Natural Microbial Exposure from the Earliest Natural Time Point Enhances Immune Development by Expanding Immune Cell Progenitors and Mature Immune Cells
- PMID: 37074206
- PMCID: PMC10192123
- DOI: 10.4049/jimmunol.2300061
Natural Microbial Exposure from the Earliest Natural Time Point Enhances Immune Development by Expanding Immune Cell Progenitors and Mature Immune Cells
Abstract
Microbial experience fundamentally shapes immunity, particularly during the perinatal period when the immune system is underdeveloped, and novel microbial encounters are common. Most animal models are raised in specific pathogen-free (SPF) conditions with relatively uniform microbial communities. How SPF housing conditions alter early-life immune development relative to natural microbial exposure (NME) has not been thoroughly investigated. In this article, we compare immune development in SPF-raised mice with mice born from immunologically experienced mothers in microbially diverse environments. NME induced broad immune cell expansion, including naive cells, suggesting mechanisms besides activation-induced proliferation contribute to the increase in immune cell numbers.

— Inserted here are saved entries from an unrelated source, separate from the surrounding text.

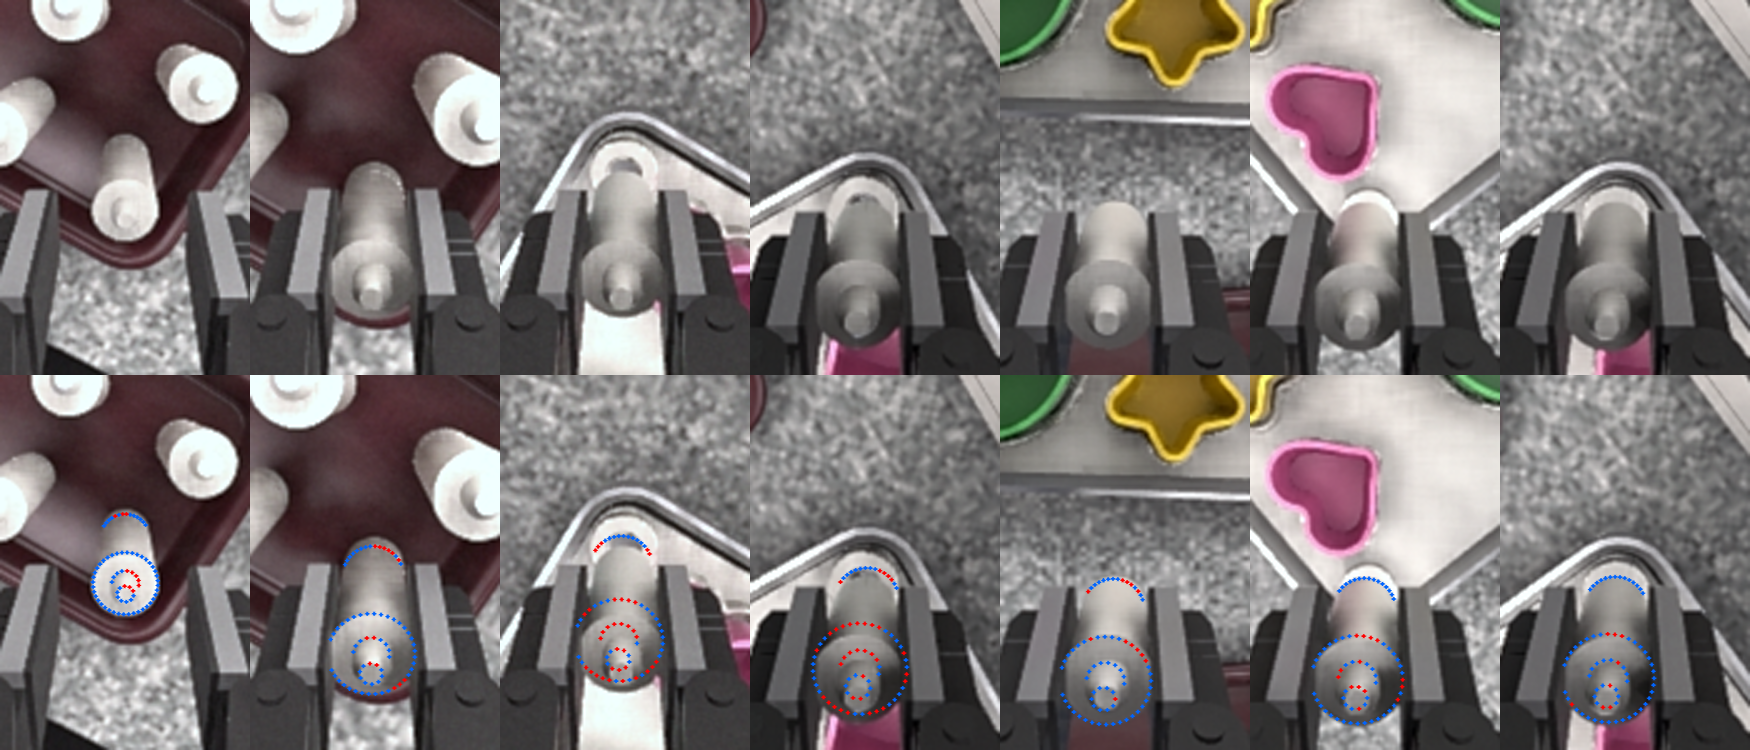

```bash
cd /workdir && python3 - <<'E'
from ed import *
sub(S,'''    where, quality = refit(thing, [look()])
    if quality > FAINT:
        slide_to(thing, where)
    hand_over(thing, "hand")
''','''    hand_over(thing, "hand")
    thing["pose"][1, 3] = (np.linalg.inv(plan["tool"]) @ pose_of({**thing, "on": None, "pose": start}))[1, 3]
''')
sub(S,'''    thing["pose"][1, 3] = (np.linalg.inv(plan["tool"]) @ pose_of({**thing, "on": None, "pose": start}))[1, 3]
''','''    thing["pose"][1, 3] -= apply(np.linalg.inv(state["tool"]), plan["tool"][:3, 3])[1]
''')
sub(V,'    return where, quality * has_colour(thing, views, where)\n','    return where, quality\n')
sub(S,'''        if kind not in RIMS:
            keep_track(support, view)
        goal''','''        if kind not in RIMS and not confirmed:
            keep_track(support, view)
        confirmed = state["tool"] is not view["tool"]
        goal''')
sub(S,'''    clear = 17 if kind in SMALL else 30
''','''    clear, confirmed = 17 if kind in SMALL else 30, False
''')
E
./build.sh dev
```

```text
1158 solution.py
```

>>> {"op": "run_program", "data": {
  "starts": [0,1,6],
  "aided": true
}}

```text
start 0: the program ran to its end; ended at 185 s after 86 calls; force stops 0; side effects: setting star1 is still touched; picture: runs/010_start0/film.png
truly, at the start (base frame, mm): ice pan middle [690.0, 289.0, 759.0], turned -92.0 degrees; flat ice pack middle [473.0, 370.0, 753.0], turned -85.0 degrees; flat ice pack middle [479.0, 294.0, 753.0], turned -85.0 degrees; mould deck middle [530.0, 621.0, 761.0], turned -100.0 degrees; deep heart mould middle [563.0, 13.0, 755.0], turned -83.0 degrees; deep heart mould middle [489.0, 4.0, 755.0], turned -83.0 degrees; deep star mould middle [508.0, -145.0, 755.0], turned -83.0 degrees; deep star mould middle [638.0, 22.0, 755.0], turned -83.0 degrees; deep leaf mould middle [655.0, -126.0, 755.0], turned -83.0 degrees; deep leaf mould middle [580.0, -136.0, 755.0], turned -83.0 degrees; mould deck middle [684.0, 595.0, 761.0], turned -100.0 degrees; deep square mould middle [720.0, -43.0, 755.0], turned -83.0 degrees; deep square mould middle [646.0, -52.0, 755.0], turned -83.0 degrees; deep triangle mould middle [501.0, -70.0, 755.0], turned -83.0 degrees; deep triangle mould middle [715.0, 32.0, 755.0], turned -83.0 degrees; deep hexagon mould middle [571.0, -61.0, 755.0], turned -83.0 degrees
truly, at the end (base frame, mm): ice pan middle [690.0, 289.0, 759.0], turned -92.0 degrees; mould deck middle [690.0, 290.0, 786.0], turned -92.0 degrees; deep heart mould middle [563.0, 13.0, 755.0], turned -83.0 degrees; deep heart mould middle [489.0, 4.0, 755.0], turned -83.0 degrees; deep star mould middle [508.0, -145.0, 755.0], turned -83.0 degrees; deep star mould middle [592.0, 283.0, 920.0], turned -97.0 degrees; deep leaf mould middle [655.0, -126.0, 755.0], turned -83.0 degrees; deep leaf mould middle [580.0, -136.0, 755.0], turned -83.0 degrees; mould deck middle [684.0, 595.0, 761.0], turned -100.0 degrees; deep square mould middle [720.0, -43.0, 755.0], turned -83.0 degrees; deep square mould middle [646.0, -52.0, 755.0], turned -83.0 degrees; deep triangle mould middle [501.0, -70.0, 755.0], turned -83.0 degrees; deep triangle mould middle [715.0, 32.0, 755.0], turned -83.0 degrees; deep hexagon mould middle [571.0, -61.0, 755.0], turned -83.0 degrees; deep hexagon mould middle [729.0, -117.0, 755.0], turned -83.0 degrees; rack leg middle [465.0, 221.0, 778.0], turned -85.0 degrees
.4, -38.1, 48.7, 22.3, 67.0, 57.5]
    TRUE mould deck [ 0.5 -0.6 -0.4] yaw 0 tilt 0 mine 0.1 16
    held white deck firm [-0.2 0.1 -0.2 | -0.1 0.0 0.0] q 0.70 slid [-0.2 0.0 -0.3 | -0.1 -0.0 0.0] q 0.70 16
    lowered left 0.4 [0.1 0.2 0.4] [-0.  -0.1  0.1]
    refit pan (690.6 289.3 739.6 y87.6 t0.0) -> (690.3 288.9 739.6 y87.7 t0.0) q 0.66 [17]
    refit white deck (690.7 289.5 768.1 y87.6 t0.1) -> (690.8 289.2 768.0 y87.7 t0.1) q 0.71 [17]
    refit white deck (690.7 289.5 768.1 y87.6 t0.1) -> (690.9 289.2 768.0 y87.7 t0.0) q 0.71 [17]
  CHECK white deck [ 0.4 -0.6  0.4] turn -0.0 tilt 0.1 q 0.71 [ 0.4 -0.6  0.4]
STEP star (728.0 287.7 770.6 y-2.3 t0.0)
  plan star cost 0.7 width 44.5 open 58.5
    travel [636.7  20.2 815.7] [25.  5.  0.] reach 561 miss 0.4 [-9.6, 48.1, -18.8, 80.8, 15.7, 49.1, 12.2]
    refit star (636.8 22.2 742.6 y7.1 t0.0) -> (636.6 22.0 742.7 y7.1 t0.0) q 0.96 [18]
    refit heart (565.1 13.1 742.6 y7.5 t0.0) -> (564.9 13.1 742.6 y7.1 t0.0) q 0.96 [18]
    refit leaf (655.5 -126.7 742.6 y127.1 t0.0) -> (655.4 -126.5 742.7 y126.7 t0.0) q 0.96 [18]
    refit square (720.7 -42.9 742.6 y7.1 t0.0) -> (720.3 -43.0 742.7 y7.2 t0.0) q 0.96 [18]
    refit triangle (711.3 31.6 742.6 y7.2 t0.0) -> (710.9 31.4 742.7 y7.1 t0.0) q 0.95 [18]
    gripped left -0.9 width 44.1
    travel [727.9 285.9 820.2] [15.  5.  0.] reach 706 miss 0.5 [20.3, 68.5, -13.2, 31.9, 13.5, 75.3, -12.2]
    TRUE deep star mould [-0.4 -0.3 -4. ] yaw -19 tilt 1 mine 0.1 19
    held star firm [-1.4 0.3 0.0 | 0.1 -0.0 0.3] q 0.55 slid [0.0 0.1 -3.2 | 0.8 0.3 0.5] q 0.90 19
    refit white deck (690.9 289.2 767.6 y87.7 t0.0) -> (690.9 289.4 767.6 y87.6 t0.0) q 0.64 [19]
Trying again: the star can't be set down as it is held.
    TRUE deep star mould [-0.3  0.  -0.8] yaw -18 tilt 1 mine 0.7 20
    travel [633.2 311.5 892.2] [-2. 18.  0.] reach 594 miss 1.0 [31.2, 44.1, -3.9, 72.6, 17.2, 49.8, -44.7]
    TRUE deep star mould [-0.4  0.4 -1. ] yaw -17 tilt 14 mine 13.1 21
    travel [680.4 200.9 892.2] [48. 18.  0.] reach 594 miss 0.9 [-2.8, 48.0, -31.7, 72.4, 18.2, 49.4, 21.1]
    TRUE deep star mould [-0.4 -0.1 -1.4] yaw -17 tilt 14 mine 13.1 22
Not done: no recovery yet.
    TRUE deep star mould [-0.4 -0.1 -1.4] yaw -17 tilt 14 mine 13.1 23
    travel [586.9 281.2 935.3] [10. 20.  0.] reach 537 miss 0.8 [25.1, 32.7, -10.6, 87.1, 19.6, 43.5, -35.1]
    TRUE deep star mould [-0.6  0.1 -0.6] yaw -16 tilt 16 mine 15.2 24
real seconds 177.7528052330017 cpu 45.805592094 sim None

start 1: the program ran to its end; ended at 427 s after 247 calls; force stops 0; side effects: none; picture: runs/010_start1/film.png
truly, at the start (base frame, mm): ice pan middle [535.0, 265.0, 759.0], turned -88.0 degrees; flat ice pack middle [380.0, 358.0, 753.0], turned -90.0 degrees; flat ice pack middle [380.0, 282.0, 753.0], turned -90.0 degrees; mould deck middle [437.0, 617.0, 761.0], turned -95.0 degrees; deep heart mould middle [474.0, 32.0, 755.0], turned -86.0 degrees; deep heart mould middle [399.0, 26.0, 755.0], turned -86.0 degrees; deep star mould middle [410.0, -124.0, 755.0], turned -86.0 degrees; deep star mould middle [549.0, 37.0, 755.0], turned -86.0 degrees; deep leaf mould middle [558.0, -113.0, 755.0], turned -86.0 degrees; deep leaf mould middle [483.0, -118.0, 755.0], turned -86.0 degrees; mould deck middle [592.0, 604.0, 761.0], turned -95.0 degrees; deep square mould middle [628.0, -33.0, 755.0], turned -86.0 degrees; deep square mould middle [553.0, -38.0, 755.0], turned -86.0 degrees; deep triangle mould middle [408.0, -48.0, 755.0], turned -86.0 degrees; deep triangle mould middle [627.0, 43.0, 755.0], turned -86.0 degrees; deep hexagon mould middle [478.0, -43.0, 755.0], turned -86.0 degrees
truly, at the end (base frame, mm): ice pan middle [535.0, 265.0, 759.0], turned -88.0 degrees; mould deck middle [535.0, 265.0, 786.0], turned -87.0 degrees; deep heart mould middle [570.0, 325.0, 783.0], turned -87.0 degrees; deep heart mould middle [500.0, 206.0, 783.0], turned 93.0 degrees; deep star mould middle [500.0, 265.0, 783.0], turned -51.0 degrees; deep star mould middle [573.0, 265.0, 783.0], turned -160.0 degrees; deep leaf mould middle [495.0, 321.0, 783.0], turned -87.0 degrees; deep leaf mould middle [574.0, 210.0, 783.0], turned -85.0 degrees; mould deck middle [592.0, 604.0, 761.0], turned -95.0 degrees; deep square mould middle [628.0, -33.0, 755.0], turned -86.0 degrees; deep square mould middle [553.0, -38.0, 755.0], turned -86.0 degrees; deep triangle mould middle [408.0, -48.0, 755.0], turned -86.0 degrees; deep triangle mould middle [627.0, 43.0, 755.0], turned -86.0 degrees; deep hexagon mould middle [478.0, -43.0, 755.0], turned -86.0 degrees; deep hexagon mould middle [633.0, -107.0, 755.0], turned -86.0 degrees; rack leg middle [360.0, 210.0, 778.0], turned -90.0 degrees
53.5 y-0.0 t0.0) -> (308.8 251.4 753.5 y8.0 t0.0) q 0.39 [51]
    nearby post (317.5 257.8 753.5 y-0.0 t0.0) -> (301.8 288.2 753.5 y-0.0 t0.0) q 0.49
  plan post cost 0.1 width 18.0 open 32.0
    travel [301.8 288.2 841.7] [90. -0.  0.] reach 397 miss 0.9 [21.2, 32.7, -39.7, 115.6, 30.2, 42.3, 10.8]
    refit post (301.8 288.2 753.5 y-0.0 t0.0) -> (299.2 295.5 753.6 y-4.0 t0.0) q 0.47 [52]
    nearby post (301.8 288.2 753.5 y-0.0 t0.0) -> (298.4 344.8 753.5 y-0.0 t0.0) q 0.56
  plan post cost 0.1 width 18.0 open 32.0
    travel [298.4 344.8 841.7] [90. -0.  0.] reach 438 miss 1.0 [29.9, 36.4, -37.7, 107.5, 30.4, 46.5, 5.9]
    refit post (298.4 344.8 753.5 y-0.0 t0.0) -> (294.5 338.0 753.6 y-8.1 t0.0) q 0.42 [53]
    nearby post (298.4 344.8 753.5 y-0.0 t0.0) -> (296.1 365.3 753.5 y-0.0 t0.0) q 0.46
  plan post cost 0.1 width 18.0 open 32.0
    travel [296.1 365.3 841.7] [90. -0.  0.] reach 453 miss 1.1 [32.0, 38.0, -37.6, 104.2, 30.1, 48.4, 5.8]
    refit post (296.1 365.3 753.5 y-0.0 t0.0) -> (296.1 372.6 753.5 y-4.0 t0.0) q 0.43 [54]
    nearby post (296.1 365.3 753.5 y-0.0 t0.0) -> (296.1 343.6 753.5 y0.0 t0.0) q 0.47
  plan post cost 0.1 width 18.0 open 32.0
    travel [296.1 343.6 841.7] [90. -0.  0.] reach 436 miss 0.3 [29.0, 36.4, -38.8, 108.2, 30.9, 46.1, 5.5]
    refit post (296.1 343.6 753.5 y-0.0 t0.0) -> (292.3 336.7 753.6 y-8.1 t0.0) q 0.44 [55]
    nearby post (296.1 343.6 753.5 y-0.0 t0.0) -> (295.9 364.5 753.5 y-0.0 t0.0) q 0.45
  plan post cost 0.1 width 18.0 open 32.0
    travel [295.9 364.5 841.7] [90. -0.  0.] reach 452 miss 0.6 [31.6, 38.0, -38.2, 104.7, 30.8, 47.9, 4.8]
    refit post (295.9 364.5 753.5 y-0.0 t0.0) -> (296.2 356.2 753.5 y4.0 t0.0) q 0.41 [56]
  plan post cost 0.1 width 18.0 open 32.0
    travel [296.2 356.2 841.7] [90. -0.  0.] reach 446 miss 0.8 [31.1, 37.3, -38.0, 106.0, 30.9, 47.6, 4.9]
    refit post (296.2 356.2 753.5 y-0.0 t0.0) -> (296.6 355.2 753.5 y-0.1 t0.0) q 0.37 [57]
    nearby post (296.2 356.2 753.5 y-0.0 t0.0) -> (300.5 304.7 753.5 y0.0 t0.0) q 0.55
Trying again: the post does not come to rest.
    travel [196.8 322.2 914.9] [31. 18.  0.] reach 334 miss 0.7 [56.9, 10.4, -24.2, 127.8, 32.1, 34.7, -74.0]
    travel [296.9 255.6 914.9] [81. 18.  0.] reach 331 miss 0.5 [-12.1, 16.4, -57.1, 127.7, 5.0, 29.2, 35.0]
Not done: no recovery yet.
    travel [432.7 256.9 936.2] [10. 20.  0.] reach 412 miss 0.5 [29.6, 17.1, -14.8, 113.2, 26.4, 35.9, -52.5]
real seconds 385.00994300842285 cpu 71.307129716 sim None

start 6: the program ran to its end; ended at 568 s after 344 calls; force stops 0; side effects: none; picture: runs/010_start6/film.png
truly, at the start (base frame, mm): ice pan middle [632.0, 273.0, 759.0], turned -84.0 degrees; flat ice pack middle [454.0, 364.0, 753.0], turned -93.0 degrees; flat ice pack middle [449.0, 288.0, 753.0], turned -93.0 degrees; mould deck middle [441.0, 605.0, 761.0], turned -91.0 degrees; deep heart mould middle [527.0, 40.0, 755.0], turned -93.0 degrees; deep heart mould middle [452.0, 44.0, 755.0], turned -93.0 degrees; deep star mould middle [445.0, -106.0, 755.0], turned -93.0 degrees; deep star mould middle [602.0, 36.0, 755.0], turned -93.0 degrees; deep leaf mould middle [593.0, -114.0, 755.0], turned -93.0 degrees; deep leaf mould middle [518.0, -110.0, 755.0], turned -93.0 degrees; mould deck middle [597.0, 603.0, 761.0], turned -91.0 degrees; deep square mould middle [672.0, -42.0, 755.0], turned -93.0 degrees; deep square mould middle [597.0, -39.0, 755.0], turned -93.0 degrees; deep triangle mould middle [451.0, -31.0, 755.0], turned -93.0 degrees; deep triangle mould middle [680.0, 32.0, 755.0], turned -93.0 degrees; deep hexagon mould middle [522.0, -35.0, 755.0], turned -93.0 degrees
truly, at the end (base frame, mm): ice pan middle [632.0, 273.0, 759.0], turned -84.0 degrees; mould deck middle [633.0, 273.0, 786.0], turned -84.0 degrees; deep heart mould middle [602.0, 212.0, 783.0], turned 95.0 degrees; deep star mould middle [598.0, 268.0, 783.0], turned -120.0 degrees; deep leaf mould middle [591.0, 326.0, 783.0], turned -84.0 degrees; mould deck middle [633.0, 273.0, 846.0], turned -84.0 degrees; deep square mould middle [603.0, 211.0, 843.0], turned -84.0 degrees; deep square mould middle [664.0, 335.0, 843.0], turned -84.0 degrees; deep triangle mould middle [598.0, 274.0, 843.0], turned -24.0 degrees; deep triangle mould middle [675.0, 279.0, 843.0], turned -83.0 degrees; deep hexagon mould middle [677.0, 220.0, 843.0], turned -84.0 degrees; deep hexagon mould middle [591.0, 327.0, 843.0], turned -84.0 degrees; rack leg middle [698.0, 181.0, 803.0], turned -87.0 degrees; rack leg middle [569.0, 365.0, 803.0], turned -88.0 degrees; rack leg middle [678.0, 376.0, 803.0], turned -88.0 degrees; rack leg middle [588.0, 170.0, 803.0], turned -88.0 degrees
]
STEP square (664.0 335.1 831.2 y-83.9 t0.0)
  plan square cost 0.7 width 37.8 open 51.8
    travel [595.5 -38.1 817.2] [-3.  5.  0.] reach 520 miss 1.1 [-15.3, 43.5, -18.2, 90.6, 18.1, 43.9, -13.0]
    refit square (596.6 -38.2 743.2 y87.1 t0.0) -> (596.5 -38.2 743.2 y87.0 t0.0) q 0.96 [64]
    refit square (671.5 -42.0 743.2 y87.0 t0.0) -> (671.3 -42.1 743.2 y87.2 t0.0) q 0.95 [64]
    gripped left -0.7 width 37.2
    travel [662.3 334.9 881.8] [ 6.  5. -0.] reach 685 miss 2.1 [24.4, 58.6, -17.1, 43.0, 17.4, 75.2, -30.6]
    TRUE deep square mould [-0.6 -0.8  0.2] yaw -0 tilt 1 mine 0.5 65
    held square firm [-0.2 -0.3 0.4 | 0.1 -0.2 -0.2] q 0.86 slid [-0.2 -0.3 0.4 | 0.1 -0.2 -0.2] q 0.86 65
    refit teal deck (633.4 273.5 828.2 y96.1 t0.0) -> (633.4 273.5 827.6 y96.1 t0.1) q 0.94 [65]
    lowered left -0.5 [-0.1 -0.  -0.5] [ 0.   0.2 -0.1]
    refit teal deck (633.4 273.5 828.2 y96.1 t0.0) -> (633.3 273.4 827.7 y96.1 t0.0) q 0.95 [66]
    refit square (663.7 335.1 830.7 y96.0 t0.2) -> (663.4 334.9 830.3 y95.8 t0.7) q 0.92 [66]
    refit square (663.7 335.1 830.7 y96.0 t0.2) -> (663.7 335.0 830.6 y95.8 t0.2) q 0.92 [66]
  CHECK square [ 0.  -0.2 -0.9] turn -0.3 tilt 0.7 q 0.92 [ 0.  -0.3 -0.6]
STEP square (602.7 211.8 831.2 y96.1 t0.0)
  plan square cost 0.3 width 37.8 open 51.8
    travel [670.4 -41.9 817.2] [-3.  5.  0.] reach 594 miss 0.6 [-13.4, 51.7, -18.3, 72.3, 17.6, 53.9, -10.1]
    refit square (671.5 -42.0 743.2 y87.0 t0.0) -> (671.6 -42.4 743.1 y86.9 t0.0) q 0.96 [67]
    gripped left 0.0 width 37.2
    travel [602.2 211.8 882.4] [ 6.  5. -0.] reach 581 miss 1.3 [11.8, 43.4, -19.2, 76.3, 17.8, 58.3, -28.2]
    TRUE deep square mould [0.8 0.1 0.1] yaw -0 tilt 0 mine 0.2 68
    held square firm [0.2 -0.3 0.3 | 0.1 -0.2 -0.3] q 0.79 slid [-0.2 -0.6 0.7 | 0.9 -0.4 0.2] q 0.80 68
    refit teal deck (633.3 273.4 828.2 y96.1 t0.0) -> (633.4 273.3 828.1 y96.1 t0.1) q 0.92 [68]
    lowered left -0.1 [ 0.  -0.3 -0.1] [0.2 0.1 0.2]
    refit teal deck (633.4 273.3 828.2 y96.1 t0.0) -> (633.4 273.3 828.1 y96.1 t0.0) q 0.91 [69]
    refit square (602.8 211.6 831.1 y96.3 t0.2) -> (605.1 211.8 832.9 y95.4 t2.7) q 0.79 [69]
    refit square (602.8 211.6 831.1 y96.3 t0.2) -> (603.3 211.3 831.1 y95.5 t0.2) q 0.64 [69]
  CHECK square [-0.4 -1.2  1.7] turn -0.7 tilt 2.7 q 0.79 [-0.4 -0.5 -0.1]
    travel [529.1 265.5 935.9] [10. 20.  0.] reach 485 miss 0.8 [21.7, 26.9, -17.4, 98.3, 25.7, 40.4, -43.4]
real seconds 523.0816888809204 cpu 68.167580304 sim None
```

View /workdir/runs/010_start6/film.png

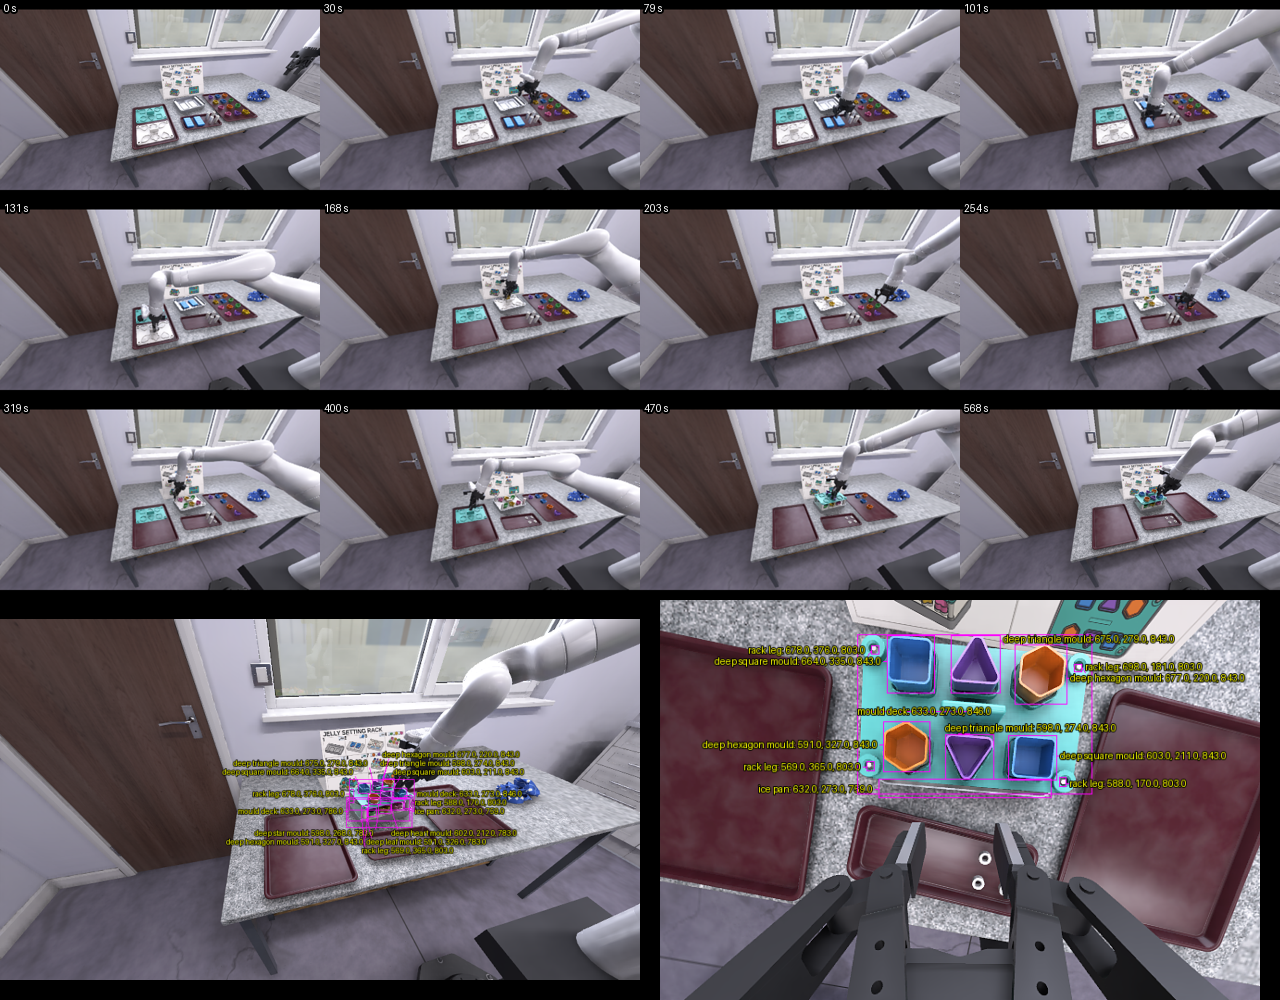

We found NME conditions also expanded immune cell progenitor cell populations in the bone marrow, suggesting microbial experience enhances immune development at the earliest stages of immune cell differentiation. Multiple immune functions characteristically impaired in infants were also enhanced by NME, including T cell memory and Th1 polarization, B cell class switching and Ab production, proinflammatory cytokine expression, and bacterial clearance after Listeria monocytogenes challenge. Collectively, our studies reveal numerous impairments in immune development in SPF conditions relative to natural immune development.
Copyright © 2023 by The American Association of Immunologists, Inc.
Conflict of interest statement
DECLARATION OF INTERESTS
The authors declare no competing interests.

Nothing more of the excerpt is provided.